Paul Cézanne: A Lightning Rod for Criticism at the Armory Show

Amid all of the shock, sensationalism and bewilderment surrounding many of the works in the 1913 Armory Show, much of the harshest criticism was levied at the paintings of Paul Cézanne, though these were also among the most influential works in the show. 

After print of Cézanne’s Les Joueur des Cartes in our Armory Show sale.

Cézanne’s role as a lynchpin in the revolution of modern art is widely recognized among art historians and critics, and is supported by his posthumous success in the art market. His painting View of the Domaine Saint-Joseph, oil, late 1880s, was the most expensive work sold at the Armory Show, fetching $6,700 (approximately $160,000 today) when it was acquired by the Metropolitan Museum of Art, New York at the urging of prominent collectors Lillie P. Bliss, Louisine Havemeyer and John Quinn.

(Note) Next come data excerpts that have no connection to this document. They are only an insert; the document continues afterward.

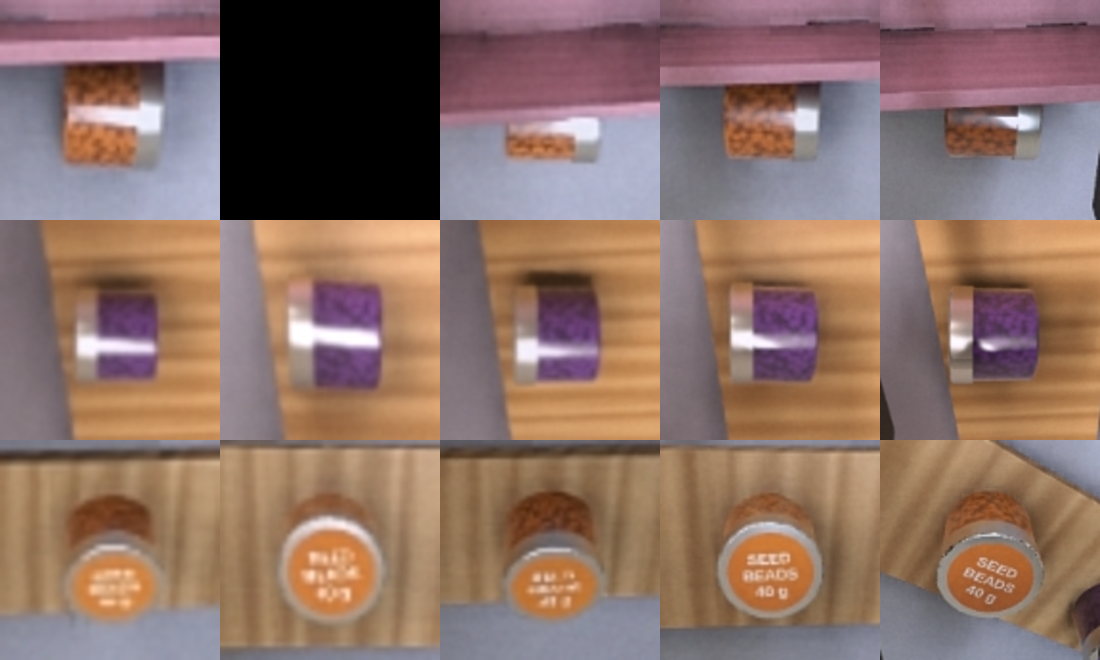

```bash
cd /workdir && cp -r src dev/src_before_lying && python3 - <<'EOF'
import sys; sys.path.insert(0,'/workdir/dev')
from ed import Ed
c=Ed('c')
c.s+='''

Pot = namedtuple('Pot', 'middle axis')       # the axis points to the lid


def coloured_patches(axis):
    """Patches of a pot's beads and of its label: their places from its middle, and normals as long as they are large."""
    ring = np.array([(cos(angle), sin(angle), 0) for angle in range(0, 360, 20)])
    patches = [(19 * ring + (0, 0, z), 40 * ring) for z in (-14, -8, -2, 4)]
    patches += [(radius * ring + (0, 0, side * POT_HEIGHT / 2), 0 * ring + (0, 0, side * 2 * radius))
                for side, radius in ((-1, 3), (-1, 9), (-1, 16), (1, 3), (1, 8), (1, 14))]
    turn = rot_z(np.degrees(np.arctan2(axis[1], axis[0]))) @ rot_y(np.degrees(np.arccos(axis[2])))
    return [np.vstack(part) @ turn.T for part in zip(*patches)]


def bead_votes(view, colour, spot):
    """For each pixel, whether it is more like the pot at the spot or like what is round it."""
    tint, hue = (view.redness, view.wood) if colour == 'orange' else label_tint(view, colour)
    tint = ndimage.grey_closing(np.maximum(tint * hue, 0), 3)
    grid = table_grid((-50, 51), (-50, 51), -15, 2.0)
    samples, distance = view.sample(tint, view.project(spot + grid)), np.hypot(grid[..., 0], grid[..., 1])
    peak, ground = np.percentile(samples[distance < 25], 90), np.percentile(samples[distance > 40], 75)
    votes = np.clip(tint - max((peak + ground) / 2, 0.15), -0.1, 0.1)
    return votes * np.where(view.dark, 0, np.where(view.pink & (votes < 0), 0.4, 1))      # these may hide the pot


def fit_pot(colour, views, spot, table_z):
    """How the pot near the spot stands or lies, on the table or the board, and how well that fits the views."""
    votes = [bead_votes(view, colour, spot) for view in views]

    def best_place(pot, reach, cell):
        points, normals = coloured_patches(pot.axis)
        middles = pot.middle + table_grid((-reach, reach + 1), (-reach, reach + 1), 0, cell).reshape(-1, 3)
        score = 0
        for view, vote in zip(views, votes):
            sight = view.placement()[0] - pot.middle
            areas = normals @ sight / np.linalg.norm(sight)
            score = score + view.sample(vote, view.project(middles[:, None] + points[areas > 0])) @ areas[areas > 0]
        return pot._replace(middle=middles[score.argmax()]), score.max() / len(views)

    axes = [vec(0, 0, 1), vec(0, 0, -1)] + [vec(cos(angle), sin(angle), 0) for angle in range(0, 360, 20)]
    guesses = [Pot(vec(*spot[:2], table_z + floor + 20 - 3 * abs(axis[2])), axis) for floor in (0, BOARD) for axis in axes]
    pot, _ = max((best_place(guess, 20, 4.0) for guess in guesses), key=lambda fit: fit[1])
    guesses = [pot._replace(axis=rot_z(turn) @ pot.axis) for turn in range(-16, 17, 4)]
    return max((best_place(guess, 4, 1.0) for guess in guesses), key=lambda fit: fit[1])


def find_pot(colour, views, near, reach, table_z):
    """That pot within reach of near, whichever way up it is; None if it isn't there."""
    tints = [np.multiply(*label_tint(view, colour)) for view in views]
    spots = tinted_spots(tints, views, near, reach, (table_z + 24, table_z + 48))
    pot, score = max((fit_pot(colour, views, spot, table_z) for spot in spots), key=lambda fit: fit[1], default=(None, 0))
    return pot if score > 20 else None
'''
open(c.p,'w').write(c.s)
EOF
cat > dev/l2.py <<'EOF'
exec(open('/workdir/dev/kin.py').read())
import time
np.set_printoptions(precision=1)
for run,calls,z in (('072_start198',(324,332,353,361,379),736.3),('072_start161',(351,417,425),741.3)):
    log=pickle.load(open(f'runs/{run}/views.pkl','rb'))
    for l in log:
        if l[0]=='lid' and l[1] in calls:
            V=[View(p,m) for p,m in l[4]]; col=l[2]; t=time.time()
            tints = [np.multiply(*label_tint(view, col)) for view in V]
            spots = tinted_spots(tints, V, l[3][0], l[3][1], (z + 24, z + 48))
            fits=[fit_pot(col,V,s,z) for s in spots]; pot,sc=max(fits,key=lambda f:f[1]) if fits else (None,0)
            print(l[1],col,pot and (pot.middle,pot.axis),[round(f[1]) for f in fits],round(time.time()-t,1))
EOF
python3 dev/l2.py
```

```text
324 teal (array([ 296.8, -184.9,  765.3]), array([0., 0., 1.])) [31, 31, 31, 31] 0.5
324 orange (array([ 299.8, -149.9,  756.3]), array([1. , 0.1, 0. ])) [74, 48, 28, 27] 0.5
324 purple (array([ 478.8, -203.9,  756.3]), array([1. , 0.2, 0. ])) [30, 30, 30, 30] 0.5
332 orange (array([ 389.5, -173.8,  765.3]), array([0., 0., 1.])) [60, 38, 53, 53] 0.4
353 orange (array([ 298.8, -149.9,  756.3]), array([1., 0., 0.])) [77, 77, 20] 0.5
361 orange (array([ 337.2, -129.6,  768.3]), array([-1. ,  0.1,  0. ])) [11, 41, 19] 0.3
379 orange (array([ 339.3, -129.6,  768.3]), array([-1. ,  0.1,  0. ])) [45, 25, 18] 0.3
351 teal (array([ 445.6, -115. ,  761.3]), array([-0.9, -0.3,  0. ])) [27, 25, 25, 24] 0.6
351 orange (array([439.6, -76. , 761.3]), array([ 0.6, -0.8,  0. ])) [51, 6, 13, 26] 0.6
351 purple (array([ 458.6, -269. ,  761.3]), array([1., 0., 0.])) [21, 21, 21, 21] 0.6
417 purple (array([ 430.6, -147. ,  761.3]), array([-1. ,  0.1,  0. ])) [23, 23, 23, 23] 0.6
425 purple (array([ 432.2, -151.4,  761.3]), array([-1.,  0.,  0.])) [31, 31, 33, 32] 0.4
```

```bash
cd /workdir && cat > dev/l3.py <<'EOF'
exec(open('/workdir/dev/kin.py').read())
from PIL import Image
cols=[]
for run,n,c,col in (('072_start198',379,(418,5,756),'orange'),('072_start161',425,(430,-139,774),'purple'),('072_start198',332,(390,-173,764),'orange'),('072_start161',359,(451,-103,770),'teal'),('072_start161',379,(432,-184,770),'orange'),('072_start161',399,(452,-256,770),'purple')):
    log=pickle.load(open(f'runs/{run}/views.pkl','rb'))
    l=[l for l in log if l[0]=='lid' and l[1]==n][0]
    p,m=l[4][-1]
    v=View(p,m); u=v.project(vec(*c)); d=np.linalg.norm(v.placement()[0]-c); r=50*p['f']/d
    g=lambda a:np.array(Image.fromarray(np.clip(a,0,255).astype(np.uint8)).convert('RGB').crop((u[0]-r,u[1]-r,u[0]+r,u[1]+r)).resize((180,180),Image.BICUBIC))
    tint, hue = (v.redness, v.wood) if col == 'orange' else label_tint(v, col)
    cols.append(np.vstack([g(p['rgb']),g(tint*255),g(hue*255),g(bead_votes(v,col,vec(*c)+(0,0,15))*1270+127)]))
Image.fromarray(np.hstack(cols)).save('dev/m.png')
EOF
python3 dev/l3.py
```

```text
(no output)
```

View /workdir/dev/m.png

And, the value of Cézanne’s paintings has endured–in 2011 a version of his Card Player, 1894-1895 sold for $268 million dollars, making it the most expensive painting ever sold. After prints of this image are included in our Armory Show at 100 auction–see lots 41 and 42.

Cézanne was born in Aix-en-Provence to a wealthy banking family and was expected to attend law school, despite the artistic talent he exhibited from an early age. Encouraged by his childhood friend, the writer Émile Zola, Cézanne abandoned law to study painting. Initially influenced by Delacroix and Manet, he began to develop his Impressionist style in the early 1860s while studying with his mentor and friend Camille Pissarro, whom Cézanne credited as the true father of Impressionism. Contemporaries like Pissarro and Cassatt were early enthusiasts of Cézanne’s Impressionist paintings and influenced dealers and collectors to purchase his work–though Cassatt developed a distaste for his later work. He had strong admiration for fellow Impressionist painters, but was not satisfied with the tenets of Impressionism and instead sought to unite color and form in his work, emphasizing structure and solidity, and thereby shifting from Impressionism to Post Impressionism.

Les Baigneurs was among the Cézanne lithographs sold at the 1913 Armory Show

Near the end of his career, Cézanne’s work profoundly influenced Matisse and the Fauves, who would shock the art world with their first exhibition in 1905. The year after Cézanne’s death, the Salon d’Automne in Paris mounted a memorial exhibition of his work. The artists who developed Cubism were very moved by Cézanne’s use of color and planar forms. In 1908, with Cubism still in its infancy, both Picasso and Matisse referred to Cézanne as “The father of us all.”

  While the Cubists and Fauves glorified Cézanne, Armory Show critics decried Post Impressionism as a “harbinger of universal anarchy.” The Armory Show represented the first major American exhibition of the great Post Impressionist triumvirate: Cézanne, Van Gogh and Gauguin. Many American critics had heard of these artists but few had seen their works and those more familiar with the artists felt they were not well represented qualitatively. Some critics were especially severe in their treatment of Cézanne, characterizing him as a “misanthropic banker-recluse,” claiming he was a “sincere amateur,” who was “absolutely without talent and absolutely cut off from tradition.”

Despite the criticism, Cézanne’s work fared well in the Armory Show, not only in terms of sales but also his influence on American artists and collectors. There were 14 Cézanne works altogether in the Armory Show, including numerous impressions of Les Baigneurs (lot 38) listed for sale at $21 (around $500 today) and these were purchased by all of the major buyers at the show, including Bliss, Quinn, Walter C. Arensberg, Alfred Stieglitz and show organizers Walt Kuhn and Arthur B. Davies.